Customers of St. George, BankSA and Bank of Melbourne just need to have an eligible Visa debit card or credit card which they can set up to use with Apple Pay, the announcement said. Eftpos and Mastercard facilities are still unavailable at this stage.
Only Android customers had previously had access to tap-and-pay services with these banks, via services such as Samsung Pay and Google Pay.
Westpac still doesn’t have Apple Pay, but the Group Chief Executive of its consumer banking division, David Lindberg, today promised customers it would be delivered by June 2020.
“We want to assure Westpac customers we are working to bring them Apple Pay as quickly as possible, while we roll-out the technology across our different banking platforms,” Mr Lindberg said.
While Westpac remains out in the cold with no Apple Pay, its three biggest competitors all offer the service.
CBA, Westpac and NAB, along with Bendigo and Adelaide Bank, were at loggerheads with Apple in 2016 and wanted access to the tech giant’s technology so they could create competing digital wallets to Apple Pay.
However, the banks lost their bid in 2017 to use Apple’s Near-Field Communication controller chips in iPhones, when the Australian Competition and Consumer Commission (ACCC) ruled in favour of Apple.
Following those unsuccessful negotiations, the three majors collaborated to create their own peer-to-peer mobile payments app called Beem It, which is still in operation.

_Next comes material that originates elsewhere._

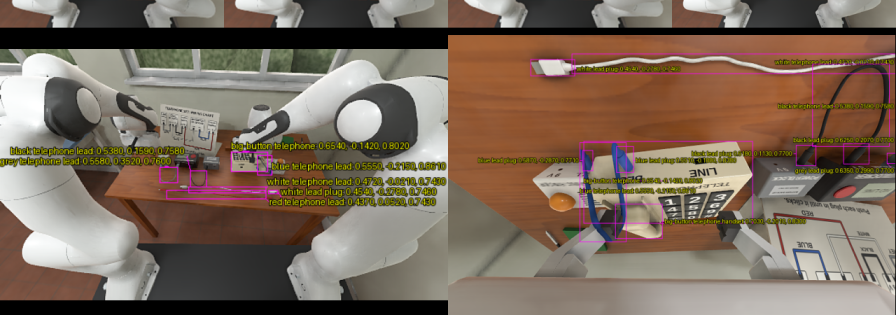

While Westpac is promising some good technology news for its customers, it is also embroiled in legal controversy, with the financial crimes regulator AUSTRAC alleging last month the bank had committed over 23 million breaches of anti-money laundering laws between 2013 and 2018.
It has also now been served with its first class action lawsuit in relation to the money laundering scandal, with the law firm Phi Finney McDonald alleging Westpac misled shareholders.